E nesse clima, o que deveria ser escândalo vira nota de rodapé. O que deveria abrir telejornais vira uma matéria neutra, colada entre anúncios de obras e releases governamentais. A cidade arde, mas a manchete sorri. Uma grande máquina de destruição, com silêncio para lubrificar.
ALERTA TOTAL: ATO PARA SALVAR FORTALEZA DO FIM
Fortaleza está diante de um dos momentos mais graves da sua história urbana. O Plano Diretor — que deveria garantir uma cidade justa, inclusiva e sustentável — está sendo desmontado para favorecer interesses privados, reduzir áreas de proteção, enfraquecer as ZEIS e expulsar ainda mais o povo para as periferias.
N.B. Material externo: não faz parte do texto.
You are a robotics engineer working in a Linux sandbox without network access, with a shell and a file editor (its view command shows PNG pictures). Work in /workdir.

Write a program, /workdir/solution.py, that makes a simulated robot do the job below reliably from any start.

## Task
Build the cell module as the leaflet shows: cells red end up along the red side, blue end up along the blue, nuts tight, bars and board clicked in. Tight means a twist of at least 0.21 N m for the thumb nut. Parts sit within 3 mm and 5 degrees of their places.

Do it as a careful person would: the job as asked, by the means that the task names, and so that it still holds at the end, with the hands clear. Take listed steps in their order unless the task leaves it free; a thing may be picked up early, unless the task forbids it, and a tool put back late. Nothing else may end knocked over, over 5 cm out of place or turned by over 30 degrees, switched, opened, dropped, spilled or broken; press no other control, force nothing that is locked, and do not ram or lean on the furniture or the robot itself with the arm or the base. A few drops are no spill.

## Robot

Diante desse cenário de destruição da cidade que queremos e merecemos, não podemos mais ficar calados.
O Campo Popular convoca toda a população para um grande ATO em defesa da Fortaleza que nasce da participação, da justiça urbana e do direito coletivo ao território.
📢 MANIFESTAÇÃO: SALVAR FORTALEZA DO FIM
🗓 25 de novembro (terça-feira)
⏰ 8h30 da manhã
📍 Câmara Municipal de Fortaleza
Rua Dr. Thompson Bulcão, 830 — Eng. Luciano Cavalcante
Este é o momento de mostrar que a cidade é construída com o povo e para o povo — não para meia dúzia de empresários que querem transformar Fortaleza em mercadoria.